Administrators have complete control. They can quickly make changes to course materials when required, responding to feedback from learners. They can also update compliance modules when key legislation changes. Training always remains updated and relevant to the audience.

Multi-tenancy

Multi-tenancy functionality allows organisations to split their LMS platform into departments, teams, or divisions. This empowers companies to provide different learning experiences on a single installation. These multi-tenancies can be managed by system administrators as independent entities. Administrators can also control custom themes, permissions, and learning content, to provide tailored learning environments and experiences for different audiences.

 

Choosing an LMS for your organisation

The most common mistake organisations make when evaluating learning management systems is treating the decision as a feature comparison exercise. Capability lists and pricing tiers matter, but they matter less than answering a prior question correctly: what type of LMS buyer are you?

The answer determines not just which platform is right, but what the right platform needs to do – and the two answers lead to genuinely different places.

Which type of LMS buyer are you?

Route A: You are deploying an LMS to train your own people

Your organisation needs a platform to manage training and development internally. Your learners are your employees, your priorities are compliance tracking, onboarding, and professional development, and your measure of success is a workforce that is trained, evidenced, and reportable against whatever regulatory or operational obligations apply to your sector.

The questions that matter most for you are: how well does the platform integrate with your existing HR and identity infrastructure, how does it handle your specific compliance reporting requirements, what does the implementation and ongoing support relationship look like, and what will it cost you to grow the platform as your organisation evolves.

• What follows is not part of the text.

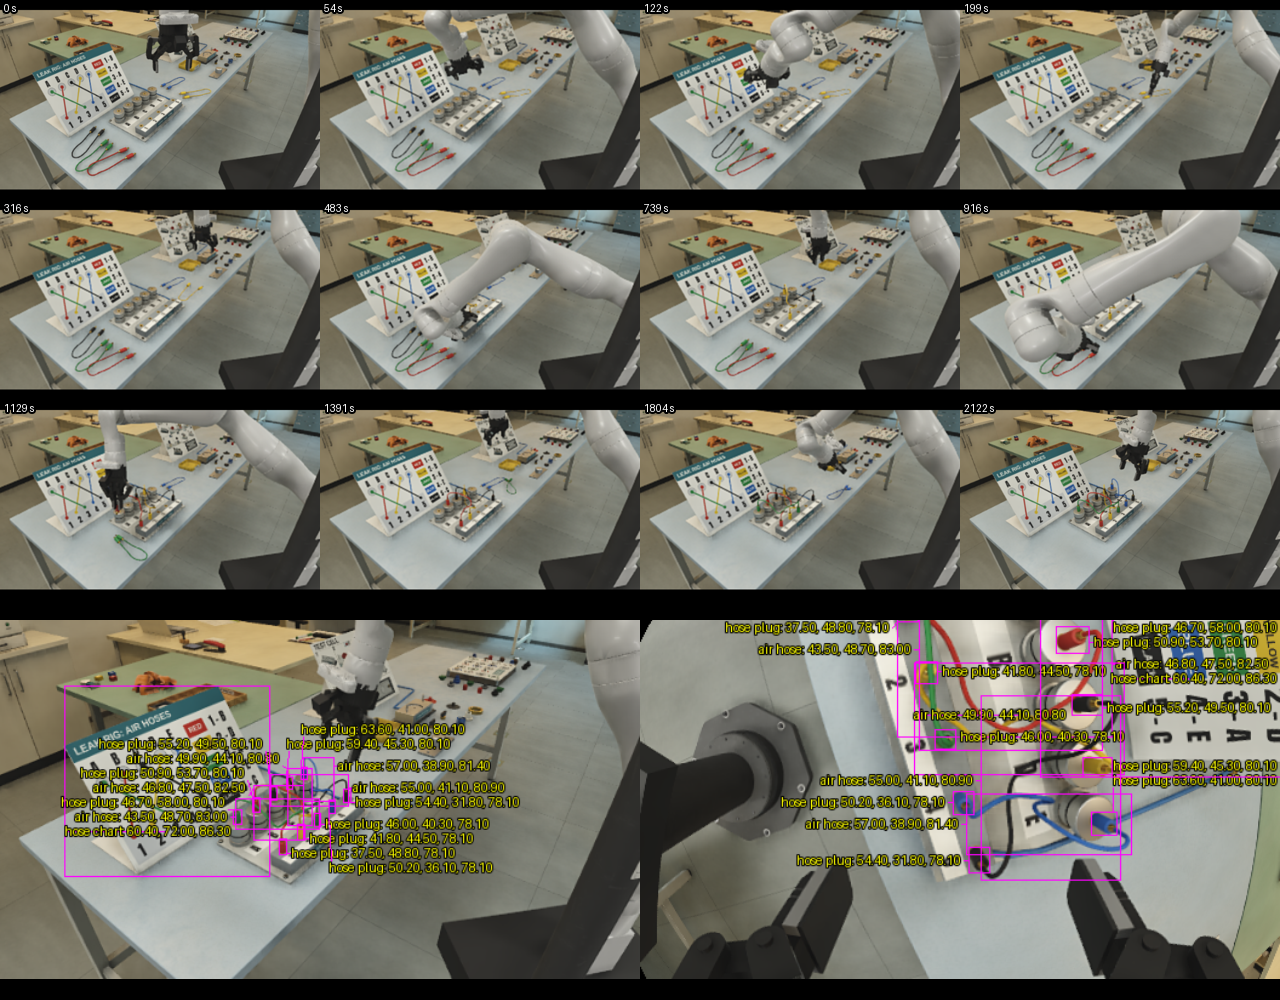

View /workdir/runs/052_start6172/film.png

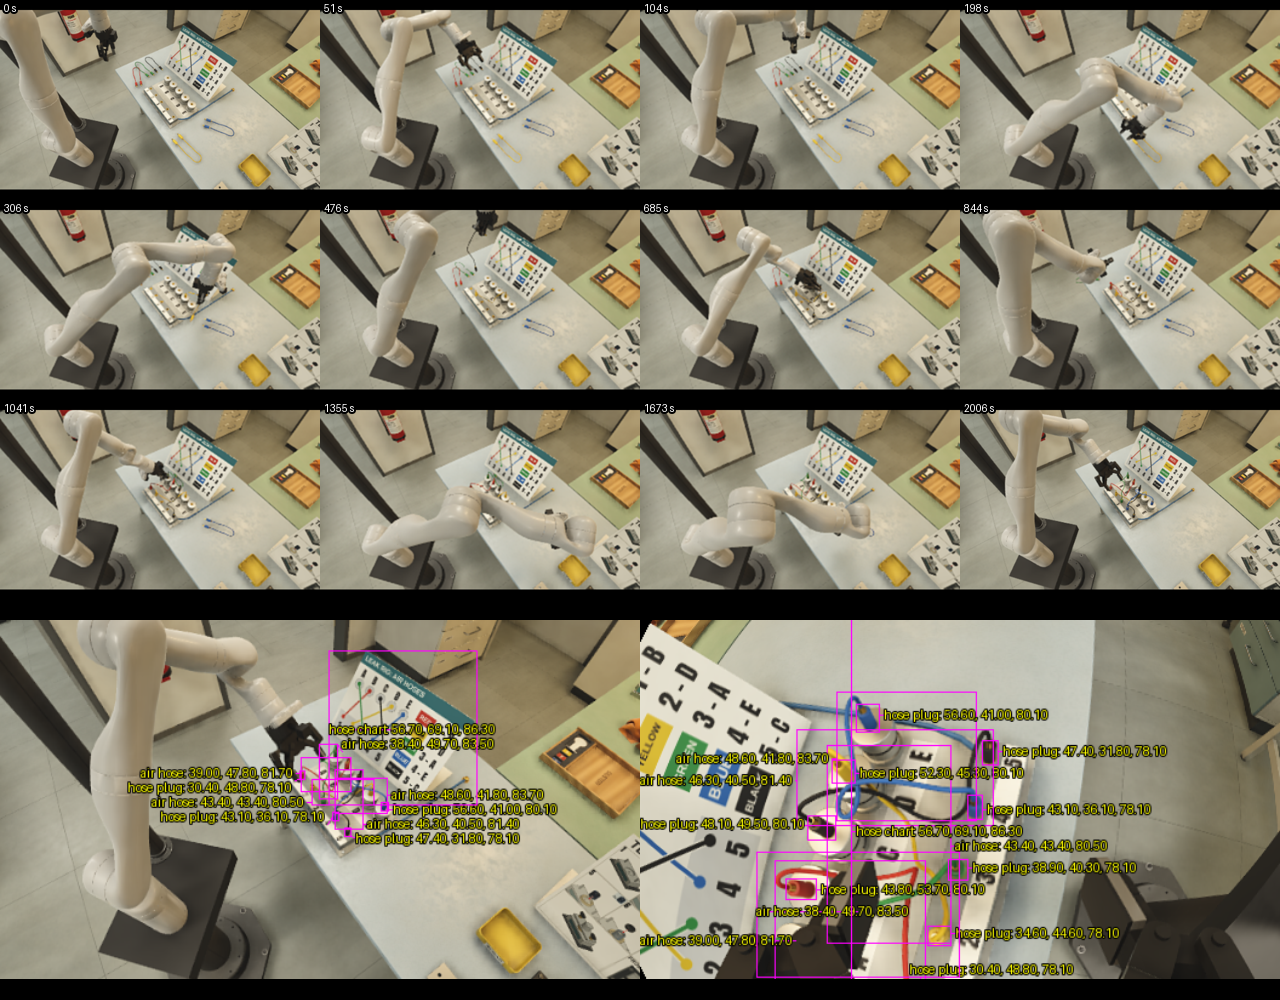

If this describes your situation, the proof that is most relevant to your evaluation is how the platform has performed for organisations of comparable size and complexity in comparable sectors.

PepsiCo used a Totara-based deployment to consolidate training delivery across a large, distributed workforce. The platform supported over 500,000 eLearning attempts and generated an estimated saving of £500,000 in training delivery costs by replacing instructor-led delivery with scalable digital learning.

 

Speak to an LMS specialist

 

Route B: You are running a training business and selling courses to other organisations

Your organisation is a commercial training provider. Your learners are not your employees; rather, they are the employees of your clients. You are managing multiple client organisations simultaneously, each with their own users, their own course access, and their own reporting requirements. And you are running a commercial operation: selling courses and licences, processing payments, managing renewals, and keeping the administrative overhead from consuming the margin your training business actually generates.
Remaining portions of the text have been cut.